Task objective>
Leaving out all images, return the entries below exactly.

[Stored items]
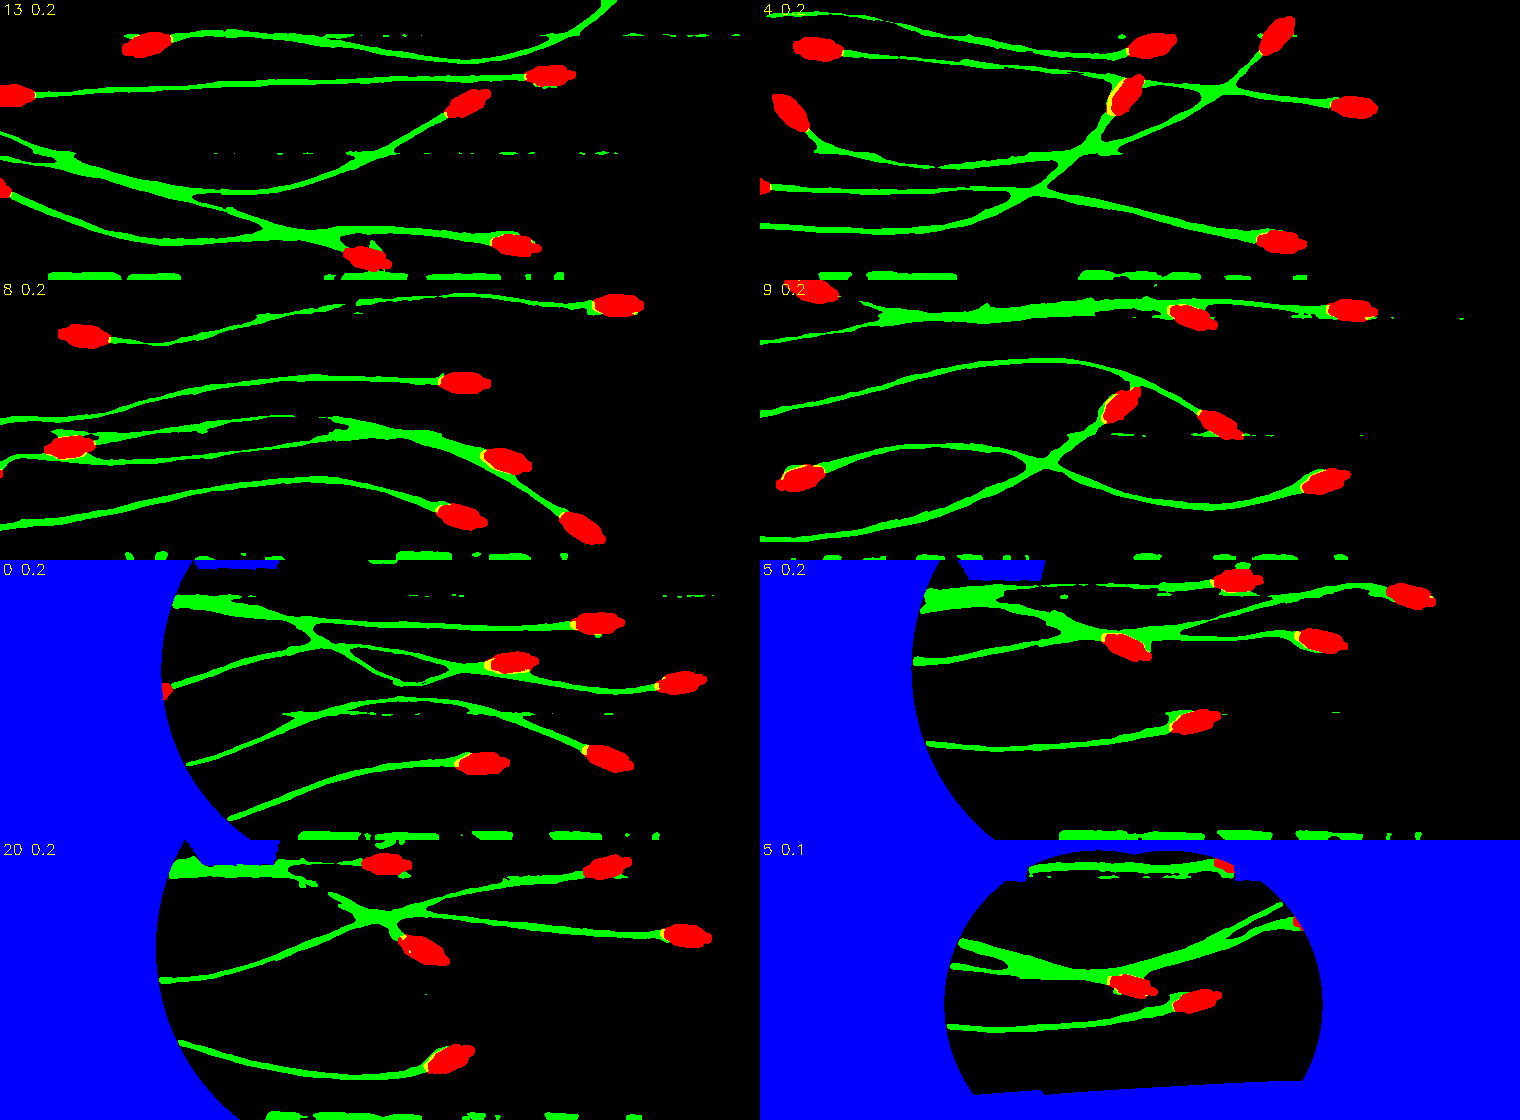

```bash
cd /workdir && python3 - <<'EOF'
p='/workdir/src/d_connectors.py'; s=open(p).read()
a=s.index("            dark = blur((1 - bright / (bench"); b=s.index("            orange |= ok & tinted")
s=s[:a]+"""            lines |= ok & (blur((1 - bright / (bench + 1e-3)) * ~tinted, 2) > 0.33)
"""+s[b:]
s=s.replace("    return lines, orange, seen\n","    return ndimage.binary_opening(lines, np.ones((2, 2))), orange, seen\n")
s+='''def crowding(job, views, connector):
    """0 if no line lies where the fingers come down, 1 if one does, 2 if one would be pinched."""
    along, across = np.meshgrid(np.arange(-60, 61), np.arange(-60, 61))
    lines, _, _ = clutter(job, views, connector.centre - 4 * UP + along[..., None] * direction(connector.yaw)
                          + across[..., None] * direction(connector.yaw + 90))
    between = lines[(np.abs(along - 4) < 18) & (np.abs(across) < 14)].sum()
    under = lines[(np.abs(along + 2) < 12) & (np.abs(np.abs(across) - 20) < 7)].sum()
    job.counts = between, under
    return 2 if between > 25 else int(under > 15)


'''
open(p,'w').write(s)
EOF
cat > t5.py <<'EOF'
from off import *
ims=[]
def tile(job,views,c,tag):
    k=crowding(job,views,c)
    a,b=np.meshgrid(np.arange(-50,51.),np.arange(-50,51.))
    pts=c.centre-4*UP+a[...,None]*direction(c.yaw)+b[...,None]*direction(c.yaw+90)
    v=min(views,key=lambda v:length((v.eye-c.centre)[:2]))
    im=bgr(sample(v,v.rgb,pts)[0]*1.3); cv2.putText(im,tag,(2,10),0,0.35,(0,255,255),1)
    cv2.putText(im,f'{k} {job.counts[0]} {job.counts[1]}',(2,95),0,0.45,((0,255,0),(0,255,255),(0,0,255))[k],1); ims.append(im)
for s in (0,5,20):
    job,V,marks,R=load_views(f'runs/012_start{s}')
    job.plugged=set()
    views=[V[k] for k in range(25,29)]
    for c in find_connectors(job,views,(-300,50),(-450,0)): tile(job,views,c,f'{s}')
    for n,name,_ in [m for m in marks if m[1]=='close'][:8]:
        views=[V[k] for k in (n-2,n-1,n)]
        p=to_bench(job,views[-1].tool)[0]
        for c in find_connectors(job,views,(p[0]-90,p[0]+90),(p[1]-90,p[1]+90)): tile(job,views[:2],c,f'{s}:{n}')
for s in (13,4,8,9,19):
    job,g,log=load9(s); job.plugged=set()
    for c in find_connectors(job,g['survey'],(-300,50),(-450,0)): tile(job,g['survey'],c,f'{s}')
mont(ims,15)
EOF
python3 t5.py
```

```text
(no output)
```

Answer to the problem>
```bash
cd /workdir && python3 - <<'EOF'
p='/workdir/src/d_connectors.py'; s=open(p).read()
a=s.index("            dark = blur((1 - bright / (bench"); b=s.index("            orange |= ok & tinted")
s=s[:a]+"""            lines |= ok & (blur((1 - bright / (bench + 1e-3)) * ~tinted, 2) > 0.33)
"""+s[b:]
s=s.replace("    return lines, orange, seen\n","    return ndimage.binary_opening(lines, np.ones((2, 2))), orange, seen\n")
s+='''def crowding(job, views, connector):
    """0 if no line lies where the fingers come down, 1 if one does, 2 if one would be pinched."""
    along, across = np.meshgrid(np.arange(-60, 61), np.arange(-60, 61))
    lines, _, _ = clutter(job, views, connector.centre - 4 * UP + along[..., None] * direction(connector.yaw)
                          + across[..., None] * direction(connector.yaw + 90))
    between = lines[(np.abs(along - 4) < 18) & (np.abs(across) < 14)].sum()
    under = lines[(np.abs(along + 2) < 12) & (np.abs(np.abs(across) - 20) < 7)].sum()
    job.counts = between, under
    return 2 if between > 25 else int(under > 15)


'''
open(p,'w').write(s)
EOF
cat > t5.py <<'EOF'
from off import *
ims=[]
def tile(job,views,c,tag):
    k=crowding(job,views,c)
    a,b=np.meshgrid(np.arange(-50,51.),np.arange(-50,51.))
    pts=c.centre-4*UP+a[...,None]*direction(c.yaw)+b[...,None]*direction(c.yaw+90)
    v=min(views,key=lambda v:length((v.eye-c.centre)[:2]))
    im=bgr(sample(v,v.rgb,pts)[0]*1.3); cv2.putText(im,tag,(2,10),0,0.35,(0,255,255),1)
    cv2.putText(im,f'{k} {job.counts[0]} {job.counts[1]}',(2,95),0,0.45,((0,255,0),(0,255,255),(0,0,255))[k],1); ims.append(im)
for s in (0,5,20):
    job,V,marks,R=load_views(f'runs/012_start{s}')
    job.plugged=set()
    views=[V[k] for k in range(25,29)]
    for c in find_connectors(job,views,(-300,50),(-450,0)): tile(job,views,c,f'{s}')
    for n,name,_ in [m for m in marks if m[1]=='close'][:8]:
        views=[V[k] for k in (n-2,n-1,n)]
        p=to_bench(job,views[-1].tool)[0]
        for c in find_connectors(job,views,(p[0]-90,p[0]+90),(p[1]-90,p[1]+90)): tile(job,views[:2],c,f'{s}:{n}')
for s in (13,4,8,9,19):
    job,g,log=load9(s); job.plugged=set()
    for c in find_connectors(job,g['survey'],(-300,50),(-450,0)): tile(job,g['survey'],c,f'{s}')
mont(ims,15)
EOF
python3 t5.py
```

```text
(no output)
```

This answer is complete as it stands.